David Voda also publishes in magazines such as Listy, A2, Ateliér, etc. He is also a publisher. As a poet, he introduced himself to the general public in 2010 with his collection Snows and Others (Fra, Prague 2010), which was nominated for the Magnesia Litera Award in the category of discovery of the year. In the Telegraph he will read from his latest collection, Automat na plyšáky (Fra, Prague 2021).

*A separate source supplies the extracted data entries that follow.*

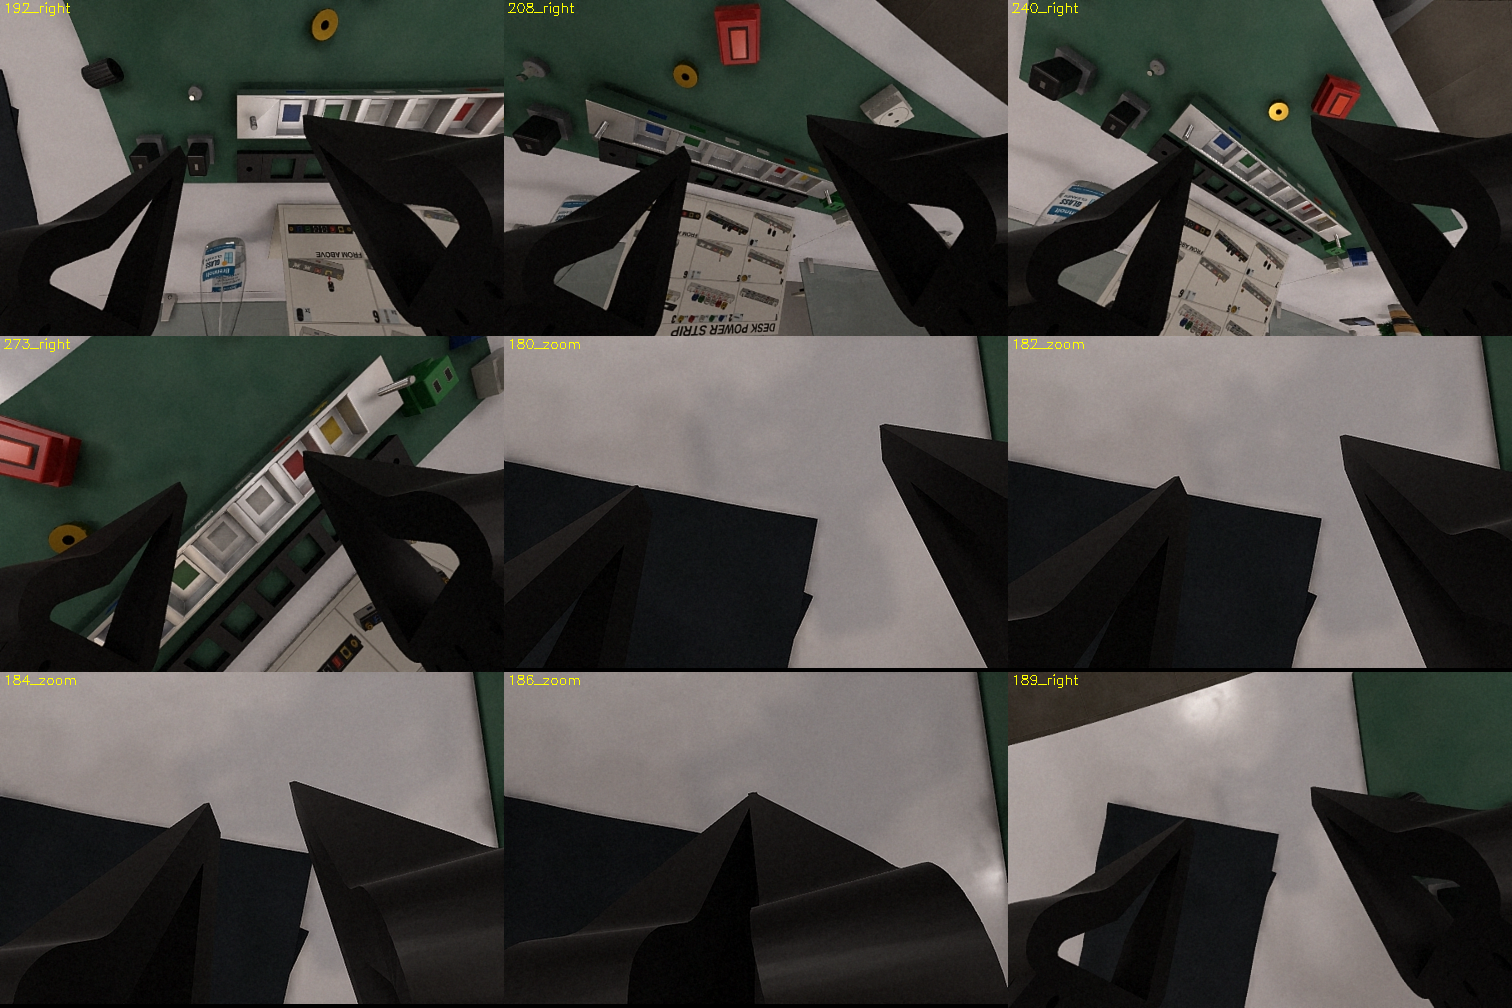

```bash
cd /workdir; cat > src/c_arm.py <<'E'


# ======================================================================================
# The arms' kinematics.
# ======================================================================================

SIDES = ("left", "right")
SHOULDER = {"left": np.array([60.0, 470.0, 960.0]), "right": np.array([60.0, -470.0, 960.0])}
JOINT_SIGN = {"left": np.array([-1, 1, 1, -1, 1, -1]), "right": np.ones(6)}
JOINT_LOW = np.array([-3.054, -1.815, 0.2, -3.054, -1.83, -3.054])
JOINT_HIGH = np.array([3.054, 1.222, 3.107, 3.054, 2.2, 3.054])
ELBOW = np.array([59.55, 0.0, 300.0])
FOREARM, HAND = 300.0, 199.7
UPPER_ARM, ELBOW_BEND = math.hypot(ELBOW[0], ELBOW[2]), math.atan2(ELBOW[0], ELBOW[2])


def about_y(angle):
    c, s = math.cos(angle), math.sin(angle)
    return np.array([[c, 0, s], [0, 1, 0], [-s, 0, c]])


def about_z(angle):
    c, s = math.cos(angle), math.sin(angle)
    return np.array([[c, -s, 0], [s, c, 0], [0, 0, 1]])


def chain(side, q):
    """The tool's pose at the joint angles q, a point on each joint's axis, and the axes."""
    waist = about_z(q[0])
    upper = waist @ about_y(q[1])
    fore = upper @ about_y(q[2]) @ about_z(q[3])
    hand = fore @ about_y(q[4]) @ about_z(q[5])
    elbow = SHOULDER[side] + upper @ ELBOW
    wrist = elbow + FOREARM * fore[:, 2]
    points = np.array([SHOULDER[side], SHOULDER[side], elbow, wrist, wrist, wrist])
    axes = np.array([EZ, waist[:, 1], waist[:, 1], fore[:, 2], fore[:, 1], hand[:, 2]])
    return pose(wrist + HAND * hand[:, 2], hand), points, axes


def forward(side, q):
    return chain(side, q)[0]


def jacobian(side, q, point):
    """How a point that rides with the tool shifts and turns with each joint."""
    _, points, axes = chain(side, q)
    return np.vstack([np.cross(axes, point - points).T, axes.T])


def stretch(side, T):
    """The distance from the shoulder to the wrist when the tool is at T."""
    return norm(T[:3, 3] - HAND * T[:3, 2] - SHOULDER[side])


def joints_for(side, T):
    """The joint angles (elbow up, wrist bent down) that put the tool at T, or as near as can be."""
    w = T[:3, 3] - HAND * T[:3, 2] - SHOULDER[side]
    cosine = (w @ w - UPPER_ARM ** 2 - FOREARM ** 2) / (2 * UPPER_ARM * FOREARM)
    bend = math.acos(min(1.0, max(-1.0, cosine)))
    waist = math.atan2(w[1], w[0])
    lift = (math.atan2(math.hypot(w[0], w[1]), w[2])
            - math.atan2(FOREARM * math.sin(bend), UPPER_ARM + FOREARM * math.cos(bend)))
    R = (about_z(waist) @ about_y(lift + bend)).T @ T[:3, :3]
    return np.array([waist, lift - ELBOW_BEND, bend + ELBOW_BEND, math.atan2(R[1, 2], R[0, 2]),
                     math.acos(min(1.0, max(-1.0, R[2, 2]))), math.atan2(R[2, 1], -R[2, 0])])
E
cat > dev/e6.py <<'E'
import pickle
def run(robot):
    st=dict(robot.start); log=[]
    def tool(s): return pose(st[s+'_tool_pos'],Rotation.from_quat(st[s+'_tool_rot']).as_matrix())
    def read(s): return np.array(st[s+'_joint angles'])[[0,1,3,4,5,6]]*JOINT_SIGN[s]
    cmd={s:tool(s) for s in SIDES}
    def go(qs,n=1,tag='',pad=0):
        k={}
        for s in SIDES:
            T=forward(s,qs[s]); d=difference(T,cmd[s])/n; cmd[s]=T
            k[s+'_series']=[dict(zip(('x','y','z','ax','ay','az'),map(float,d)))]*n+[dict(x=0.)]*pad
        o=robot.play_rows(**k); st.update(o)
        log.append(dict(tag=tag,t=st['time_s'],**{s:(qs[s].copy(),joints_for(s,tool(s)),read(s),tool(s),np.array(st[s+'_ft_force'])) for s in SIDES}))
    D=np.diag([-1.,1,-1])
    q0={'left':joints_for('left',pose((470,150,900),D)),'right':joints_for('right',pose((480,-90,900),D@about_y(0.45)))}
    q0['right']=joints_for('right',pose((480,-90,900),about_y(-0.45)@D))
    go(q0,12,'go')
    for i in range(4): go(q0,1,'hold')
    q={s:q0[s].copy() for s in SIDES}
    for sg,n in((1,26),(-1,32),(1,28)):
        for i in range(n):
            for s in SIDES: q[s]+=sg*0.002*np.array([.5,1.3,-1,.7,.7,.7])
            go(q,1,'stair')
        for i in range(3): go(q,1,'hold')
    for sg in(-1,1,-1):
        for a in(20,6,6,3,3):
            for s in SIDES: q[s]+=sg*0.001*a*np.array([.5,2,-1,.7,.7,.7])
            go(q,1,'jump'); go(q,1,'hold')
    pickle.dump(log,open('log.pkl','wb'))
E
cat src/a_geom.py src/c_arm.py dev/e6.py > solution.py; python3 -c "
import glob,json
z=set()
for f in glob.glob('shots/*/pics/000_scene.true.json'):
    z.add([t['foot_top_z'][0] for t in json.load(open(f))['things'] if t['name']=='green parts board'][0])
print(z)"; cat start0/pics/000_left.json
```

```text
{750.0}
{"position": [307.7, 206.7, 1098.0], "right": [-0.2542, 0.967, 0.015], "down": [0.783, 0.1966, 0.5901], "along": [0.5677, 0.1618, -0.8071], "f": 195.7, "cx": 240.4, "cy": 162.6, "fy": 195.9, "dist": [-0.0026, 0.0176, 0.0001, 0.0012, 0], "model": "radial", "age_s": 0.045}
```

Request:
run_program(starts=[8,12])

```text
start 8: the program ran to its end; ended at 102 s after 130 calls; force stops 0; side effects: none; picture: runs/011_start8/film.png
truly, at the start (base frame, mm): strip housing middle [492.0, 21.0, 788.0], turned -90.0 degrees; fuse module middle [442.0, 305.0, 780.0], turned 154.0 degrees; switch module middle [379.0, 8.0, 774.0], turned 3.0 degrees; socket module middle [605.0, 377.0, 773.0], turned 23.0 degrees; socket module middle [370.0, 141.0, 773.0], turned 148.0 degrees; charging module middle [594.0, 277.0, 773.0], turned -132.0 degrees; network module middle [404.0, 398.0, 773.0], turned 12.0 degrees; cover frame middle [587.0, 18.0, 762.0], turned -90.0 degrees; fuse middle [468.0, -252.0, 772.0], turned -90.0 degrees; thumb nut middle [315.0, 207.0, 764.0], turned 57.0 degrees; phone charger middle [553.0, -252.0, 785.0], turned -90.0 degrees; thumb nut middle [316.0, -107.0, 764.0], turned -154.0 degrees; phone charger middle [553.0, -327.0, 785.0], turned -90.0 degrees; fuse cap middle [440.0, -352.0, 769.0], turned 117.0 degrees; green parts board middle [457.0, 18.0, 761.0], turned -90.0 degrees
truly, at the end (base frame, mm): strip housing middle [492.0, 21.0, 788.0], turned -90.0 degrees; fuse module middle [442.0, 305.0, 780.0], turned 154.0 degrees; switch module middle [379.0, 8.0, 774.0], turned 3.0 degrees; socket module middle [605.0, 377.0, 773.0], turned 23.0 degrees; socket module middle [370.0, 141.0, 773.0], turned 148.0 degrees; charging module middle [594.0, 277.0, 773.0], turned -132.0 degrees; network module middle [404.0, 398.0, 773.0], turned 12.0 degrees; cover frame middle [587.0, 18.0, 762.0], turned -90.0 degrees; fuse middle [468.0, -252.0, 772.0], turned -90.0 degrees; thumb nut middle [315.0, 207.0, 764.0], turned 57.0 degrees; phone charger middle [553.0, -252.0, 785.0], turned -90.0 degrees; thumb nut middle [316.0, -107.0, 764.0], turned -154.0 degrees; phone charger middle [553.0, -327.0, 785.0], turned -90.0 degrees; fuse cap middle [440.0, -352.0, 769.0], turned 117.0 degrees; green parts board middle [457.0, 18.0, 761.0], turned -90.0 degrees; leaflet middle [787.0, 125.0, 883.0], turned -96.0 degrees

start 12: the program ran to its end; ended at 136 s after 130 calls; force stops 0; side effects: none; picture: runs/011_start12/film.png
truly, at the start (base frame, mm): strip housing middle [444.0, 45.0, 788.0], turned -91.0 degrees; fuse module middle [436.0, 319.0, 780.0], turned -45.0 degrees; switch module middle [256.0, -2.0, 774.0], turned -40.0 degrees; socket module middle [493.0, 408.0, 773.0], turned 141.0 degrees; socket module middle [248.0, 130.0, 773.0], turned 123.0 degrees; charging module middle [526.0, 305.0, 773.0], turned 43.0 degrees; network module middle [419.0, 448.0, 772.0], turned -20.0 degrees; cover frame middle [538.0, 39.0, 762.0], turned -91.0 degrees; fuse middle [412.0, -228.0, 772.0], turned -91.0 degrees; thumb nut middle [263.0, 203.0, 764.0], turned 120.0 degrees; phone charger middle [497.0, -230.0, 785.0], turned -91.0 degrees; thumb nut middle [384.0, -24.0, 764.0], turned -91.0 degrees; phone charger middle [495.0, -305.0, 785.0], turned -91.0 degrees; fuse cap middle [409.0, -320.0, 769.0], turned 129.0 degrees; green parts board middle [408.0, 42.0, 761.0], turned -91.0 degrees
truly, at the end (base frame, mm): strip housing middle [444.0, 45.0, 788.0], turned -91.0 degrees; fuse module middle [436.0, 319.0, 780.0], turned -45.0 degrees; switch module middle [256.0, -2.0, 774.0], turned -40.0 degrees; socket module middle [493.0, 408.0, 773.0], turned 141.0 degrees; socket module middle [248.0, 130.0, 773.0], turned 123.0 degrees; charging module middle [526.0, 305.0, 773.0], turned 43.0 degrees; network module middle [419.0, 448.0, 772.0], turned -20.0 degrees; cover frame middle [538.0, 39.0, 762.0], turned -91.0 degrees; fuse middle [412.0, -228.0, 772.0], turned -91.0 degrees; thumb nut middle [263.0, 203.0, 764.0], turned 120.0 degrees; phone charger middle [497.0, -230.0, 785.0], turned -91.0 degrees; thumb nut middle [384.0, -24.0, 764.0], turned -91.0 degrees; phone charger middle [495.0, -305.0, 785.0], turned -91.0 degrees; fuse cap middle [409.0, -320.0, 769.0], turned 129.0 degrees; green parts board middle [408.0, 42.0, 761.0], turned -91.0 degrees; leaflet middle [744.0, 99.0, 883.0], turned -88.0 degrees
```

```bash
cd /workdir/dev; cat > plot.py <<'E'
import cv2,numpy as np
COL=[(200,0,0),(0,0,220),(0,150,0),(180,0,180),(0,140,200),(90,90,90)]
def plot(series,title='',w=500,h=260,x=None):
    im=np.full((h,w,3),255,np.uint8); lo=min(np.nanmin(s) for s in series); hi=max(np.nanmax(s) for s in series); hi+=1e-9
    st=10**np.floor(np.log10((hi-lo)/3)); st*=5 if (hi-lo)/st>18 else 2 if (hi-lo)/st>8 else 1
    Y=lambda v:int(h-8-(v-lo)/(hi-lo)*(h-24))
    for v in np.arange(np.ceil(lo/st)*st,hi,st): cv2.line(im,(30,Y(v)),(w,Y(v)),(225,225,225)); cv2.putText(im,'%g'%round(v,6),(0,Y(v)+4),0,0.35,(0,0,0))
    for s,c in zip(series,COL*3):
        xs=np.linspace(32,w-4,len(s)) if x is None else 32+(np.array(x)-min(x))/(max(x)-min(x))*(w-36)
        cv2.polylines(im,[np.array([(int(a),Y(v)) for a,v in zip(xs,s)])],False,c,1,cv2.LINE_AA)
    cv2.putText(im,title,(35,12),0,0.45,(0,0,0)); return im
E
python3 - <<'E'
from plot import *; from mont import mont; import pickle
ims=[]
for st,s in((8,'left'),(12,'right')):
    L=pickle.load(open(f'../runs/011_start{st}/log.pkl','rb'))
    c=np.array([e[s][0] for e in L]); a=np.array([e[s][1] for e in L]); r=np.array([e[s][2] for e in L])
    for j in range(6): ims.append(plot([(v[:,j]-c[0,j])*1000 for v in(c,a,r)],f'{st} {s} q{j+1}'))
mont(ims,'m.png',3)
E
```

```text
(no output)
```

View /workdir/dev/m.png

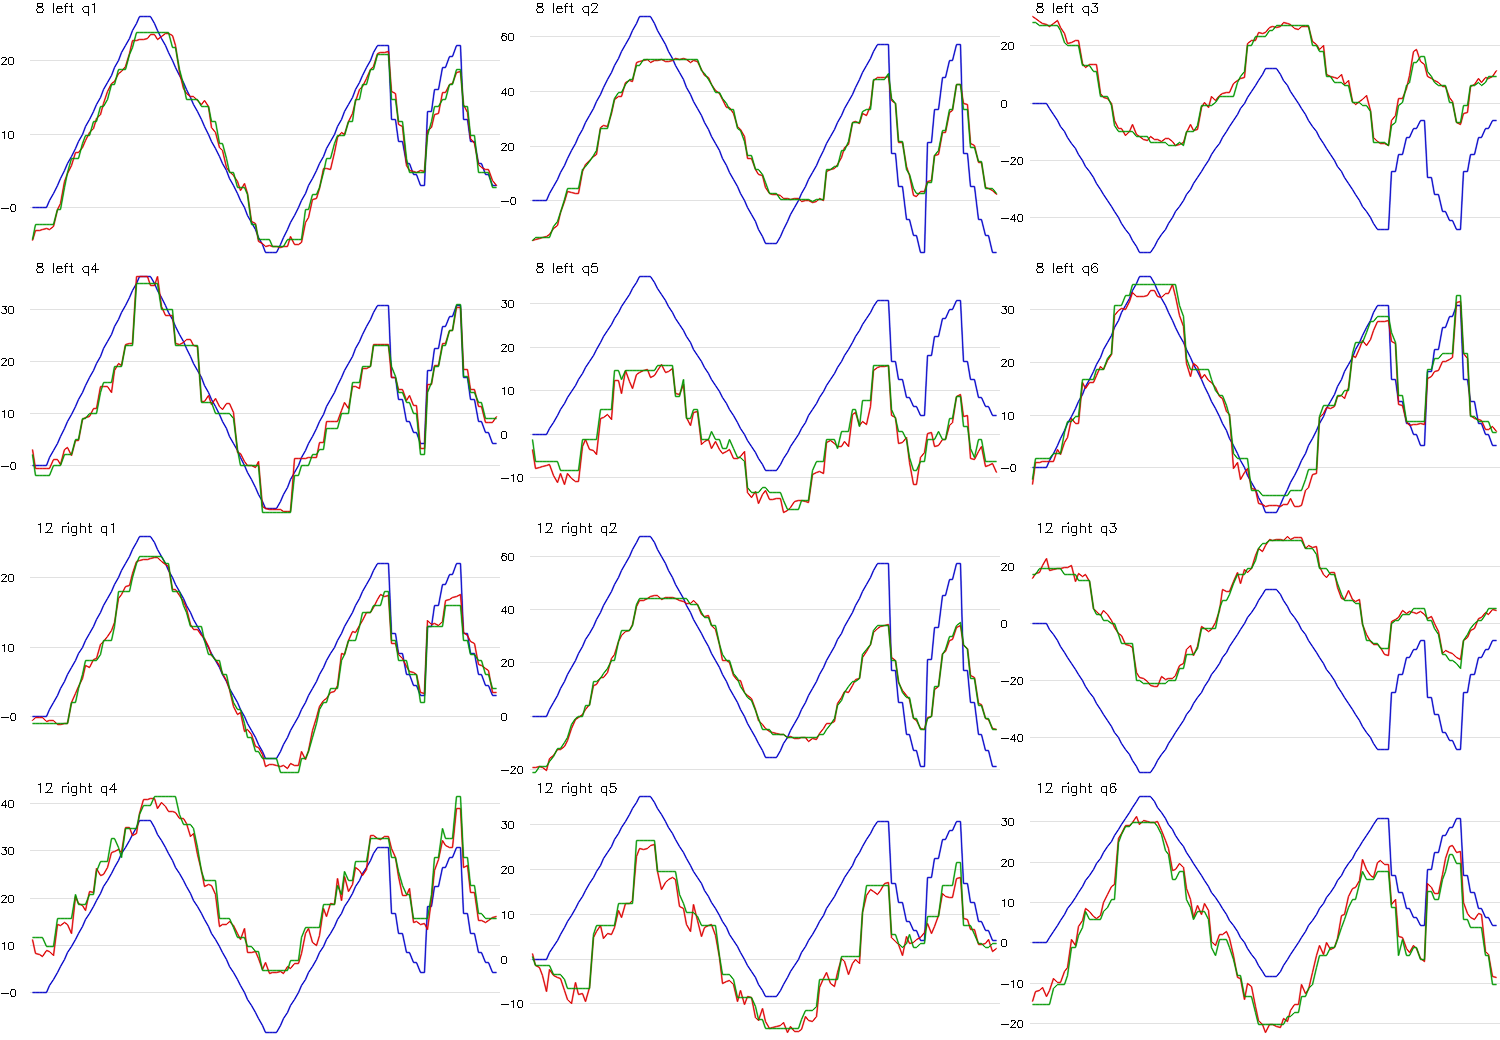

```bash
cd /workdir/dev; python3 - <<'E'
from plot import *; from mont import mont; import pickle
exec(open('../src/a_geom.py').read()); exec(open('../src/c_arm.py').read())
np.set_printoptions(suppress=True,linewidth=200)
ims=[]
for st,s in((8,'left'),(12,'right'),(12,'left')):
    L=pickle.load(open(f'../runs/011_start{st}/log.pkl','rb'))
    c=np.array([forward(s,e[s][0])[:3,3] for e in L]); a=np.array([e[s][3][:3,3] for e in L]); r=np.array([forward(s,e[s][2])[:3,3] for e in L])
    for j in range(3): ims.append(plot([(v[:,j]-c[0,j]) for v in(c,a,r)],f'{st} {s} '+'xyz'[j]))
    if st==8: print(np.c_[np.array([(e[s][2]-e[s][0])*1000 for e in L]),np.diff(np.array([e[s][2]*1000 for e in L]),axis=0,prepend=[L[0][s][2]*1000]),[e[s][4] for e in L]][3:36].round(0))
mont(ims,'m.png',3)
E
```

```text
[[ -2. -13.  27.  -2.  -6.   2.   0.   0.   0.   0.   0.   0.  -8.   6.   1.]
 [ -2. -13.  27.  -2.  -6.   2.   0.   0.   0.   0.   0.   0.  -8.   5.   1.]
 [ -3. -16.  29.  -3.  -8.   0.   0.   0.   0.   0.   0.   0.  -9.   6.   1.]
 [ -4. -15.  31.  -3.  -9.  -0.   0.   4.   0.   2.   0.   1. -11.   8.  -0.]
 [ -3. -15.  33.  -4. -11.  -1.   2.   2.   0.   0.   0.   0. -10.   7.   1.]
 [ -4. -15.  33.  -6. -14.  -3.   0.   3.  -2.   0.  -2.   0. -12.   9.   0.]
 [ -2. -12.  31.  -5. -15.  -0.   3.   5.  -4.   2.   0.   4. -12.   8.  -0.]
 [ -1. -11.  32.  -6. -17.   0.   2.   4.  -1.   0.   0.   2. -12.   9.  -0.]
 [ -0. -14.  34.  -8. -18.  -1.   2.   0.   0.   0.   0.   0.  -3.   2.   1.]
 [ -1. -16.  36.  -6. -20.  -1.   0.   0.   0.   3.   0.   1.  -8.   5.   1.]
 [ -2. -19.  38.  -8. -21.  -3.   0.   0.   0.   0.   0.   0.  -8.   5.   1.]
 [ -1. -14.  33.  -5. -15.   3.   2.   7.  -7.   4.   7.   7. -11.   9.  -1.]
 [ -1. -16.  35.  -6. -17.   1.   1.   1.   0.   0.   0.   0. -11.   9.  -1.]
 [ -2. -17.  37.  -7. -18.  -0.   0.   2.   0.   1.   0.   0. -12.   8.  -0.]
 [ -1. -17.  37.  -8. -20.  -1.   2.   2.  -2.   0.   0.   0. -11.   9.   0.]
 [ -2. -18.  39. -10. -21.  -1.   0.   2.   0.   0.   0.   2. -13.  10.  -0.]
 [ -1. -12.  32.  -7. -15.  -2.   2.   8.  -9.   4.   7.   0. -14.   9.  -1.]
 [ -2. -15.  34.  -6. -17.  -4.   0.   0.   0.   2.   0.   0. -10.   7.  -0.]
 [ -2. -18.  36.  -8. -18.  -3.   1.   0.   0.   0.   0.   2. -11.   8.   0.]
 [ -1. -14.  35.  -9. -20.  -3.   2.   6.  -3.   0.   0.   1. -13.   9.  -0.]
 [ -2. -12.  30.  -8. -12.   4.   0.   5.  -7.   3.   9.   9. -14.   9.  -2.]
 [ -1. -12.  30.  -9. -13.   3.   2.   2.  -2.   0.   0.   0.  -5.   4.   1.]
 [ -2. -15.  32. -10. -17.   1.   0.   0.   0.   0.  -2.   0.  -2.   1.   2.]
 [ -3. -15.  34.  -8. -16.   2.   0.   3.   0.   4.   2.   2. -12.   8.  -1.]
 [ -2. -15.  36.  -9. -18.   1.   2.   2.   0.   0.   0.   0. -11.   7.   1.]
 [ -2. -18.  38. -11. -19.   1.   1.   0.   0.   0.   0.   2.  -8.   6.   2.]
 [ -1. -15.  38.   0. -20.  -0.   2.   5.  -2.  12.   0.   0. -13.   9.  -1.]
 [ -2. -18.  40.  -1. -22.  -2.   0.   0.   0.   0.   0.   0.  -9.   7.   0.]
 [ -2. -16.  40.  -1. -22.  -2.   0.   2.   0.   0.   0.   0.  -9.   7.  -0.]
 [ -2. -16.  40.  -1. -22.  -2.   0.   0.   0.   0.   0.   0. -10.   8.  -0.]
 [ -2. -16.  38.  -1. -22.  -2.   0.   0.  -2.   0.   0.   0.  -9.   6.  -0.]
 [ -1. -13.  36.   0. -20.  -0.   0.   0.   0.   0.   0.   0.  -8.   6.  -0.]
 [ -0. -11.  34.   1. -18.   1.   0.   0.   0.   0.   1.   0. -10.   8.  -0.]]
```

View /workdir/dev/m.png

Lubomír Tichý has written about the collection:
"Vod's language has infiltrated everything that is both extremely unbearable and very fascinating; I imagine the author drawing on letsplay videos of 14-year-old boys, on the lyrics of Czech rappers with their spasmodic similes, on the lascivious speeches of the presenter of Radio Fajn. However, all of this is used in very unusual figures and tropes, combining hackneyed phrases with original metaphors. And with this subversive language, the subject speaks to his love; the result is a raw, poignant and rough love poetry, but one that - in a post-digital world - is a thousand times more authentic than any other. Voda's lyrics make us think about the degree of stereotypes, kitsch and clichés we can bear, what we perceive as a beautiful turn of phrase and what we perceive as a terrible sentence. Reading it, I then find myself staring for several minutes at the line "When I'm down, I glue a herbarium of your seaweed" and wondering whether I consider it utter ugliness or the most beautiful declaration of love."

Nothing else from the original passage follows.